1.Take the one-dimensional Fourier transform for each projection.

2.Multiply the resultant transformation by the frequency filter.

3.Compute the inverse Fourier transform of the filtered projection.

4.Back-project the data for each projection angle.

However, the side effect of the ramp filtering using equation (2.9) is that high-frequency components in the image that tend to be dominated by statistical noise are amplified [32]. The detectability of lesion or tumor is therefore severely hampered by this noise amplification during reconstruction by FBP, particularly when the scan duration is short or the number of counts recorded is low. To obtain better image quality, it is desirable to attenuate the high-frequency components by using some window functions, such as the Shepp–Logan or the Hann windows, which modify the shape of the ramp filter at higher frequencies [33]. Unfortunately, the attenuation of higher frequencies in filtering process will degrade the spatial resolution of the reconstructed images, and we will briefly discuss it in Section 2.13.

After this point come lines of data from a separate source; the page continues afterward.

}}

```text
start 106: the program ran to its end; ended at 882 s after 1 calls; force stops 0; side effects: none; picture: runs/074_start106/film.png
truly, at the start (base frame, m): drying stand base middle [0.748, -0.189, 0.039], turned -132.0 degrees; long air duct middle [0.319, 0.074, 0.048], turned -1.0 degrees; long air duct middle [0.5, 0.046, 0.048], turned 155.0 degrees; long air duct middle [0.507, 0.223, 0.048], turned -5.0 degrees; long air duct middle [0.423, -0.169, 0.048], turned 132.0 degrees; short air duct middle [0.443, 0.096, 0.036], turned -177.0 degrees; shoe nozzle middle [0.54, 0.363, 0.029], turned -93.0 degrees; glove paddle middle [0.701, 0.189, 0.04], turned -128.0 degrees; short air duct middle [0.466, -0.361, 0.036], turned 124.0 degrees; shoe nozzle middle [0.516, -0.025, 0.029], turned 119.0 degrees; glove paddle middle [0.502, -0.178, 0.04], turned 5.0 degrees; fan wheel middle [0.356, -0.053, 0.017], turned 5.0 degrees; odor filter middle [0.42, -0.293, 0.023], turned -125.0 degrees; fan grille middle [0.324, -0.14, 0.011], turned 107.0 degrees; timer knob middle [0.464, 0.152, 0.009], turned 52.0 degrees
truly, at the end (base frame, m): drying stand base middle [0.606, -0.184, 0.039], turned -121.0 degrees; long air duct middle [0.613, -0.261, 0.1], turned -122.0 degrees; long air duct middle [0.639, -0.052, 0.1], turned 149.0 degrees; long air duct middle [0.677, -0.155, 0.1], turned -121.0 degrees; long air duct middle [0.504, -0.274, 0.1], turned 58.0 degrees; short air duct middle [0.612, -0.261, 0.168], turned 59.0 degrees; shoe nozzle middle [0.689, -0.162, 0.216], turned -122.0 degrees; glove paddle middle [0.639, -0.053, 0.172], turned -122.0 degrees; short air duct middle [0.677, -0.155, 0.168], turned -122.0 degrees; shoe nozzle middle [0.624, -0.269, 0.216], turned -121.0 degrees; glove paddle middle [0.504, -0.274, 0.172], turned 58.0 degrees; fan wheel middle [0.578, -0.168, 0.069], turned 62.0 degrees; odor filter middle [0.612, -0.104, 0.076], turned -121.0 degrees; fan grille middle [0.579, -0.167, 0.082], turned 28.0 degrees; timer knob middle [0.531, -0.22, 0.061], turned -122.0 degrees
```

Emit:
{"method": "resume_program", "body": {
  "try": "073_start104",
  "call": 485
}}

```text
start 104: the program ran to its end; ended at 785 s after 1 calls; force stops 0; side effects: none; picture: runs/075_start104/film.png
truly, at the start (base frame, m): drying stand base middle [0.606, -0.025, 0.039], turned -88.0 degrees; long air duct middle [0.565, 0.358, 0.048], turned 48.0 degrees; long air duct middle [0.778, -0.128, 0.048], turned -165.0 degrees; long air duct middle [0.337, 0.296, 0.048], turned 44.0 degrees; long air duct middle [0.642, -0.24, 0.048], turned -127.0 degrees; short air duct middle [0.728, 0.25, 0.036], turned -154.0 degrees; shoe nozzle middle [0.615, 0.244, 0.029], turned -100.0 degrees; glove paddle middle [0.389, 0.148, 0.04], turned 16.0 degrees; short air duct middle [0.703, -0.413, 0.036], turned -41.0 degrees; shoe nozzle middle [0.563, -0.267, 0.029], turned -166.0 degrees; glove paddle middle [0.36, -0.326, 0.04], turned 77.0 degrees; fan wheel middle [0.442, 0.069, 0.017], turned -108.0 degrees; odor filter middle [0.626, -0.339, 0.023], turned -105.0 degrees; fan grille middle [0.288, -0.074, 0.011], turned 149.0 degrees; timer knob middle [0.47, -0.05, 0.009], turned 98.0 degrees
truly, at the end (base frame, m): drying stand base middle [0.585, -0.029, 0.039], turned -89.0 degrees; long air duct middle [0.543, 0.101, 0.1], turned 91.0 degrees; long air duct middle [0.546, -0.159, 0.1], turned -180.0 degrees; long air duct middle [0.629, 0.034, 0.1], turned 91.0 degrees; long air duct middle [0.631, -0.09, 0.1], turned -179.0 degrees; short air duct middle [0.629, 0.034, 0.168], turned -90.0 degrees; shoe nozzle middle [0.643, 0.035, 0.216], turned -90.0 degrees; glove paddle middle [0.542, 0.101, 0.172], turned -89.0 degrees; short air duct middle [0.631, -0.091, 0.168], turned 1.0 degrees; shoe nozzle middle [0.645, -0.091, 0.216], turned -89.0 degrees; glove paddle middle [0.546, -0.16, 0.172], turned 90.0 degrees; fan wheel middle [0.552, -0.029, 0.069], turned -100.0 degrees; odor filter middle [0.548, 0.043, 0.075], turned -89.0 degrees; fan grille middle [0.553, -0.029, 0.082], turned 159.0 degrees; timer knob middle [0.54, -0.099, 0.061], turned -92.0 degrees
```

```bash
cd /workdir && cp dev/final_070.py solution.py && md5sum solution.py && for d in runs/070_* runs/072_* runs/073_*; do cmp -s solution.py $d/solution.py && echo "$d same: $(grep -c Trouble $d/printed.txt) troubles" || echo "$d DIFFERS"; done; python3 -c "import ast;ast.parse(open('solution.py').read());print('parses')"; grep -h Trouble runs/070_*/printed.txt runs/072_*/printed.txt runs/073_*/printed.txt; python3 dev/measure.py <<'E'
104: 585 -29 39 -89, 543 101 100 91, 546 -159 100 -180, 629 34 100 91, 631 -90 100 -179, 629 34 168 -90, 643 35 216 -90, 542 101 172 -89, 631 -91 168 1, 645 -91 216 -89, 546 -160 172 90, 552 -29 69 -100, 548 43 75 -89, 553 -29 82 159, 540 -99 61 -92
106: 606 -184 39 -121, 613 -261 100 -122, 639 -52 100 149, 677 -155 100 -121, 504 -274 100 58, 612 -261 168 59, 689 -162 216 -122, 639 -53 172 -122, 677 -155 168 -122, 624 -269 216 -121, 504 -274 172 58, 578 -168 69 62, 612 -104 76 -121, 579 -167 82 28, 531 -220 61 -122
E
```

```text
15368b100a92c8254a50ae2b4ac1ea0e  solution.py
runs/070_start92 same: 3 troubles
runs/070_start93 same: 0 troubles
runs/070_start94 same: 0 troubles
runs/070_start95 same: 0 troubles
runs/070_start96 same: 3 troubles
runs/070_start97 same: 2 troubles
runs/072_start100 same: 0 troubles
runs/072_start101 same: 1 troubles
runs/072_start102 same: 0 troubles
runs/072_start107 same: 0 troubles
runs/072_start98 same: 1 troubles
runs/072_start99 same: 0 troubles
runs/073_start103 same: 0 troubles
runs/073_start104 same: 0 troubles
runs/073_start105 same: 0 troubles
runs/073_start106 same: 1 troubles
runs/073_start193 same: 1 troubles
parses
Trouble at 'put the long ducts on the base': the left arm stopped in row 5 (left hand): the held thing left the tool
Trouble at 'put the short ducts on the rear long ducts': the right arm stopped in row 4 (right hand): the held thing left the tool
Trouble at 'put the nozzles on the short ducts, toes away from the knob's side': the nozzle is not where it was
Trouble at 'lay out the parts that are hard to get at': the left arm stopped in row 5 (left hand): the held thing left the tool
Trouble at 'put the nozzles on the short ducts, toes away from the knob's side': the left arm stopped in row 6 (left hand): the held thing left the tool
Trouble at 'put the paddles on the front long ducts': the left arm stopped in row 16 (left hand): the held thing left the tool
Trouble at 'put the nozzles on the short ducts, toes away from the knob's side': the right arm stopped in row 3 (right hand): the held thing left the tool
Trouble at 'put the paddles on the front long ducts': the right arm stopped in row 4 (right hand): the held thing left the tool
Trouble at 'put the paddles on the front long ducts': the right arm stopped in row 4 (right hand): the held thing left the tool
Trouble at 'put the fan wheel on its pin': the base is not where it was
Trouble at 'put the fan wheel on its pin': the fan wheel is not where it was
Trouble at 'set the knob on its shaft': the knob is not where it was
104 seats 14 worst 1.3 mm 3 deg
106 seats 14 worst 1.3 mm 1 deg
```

2.10.2 Iterative Reconstruction

Alternatively, emission tomographic images can be reconstructed with iterative statistical-based reconstruction methods. Instead of using an analytical solution to produce an image of radioactivity distribution from its projection data, iterative reconstruction makes a series of image estimates, compares forwardprojections of these image estimates with the measured projection data and refines the image estimates by optimizing an objective function iteratively until a satisfactory result is obtained. Improved reconstruction compared with FBP can be achieved using these approaches, because they allow accurate modeling of statistical fluctuation (noise) in emission and transmission data and other physical processes [34, 35]. In addition, appropriate constraints (e.g. nonnegativity) and a priori information about the object (e.g. anatomic boundaries) can be incorporated into the reconstruction process so that better image quality can be achieved [36, 37].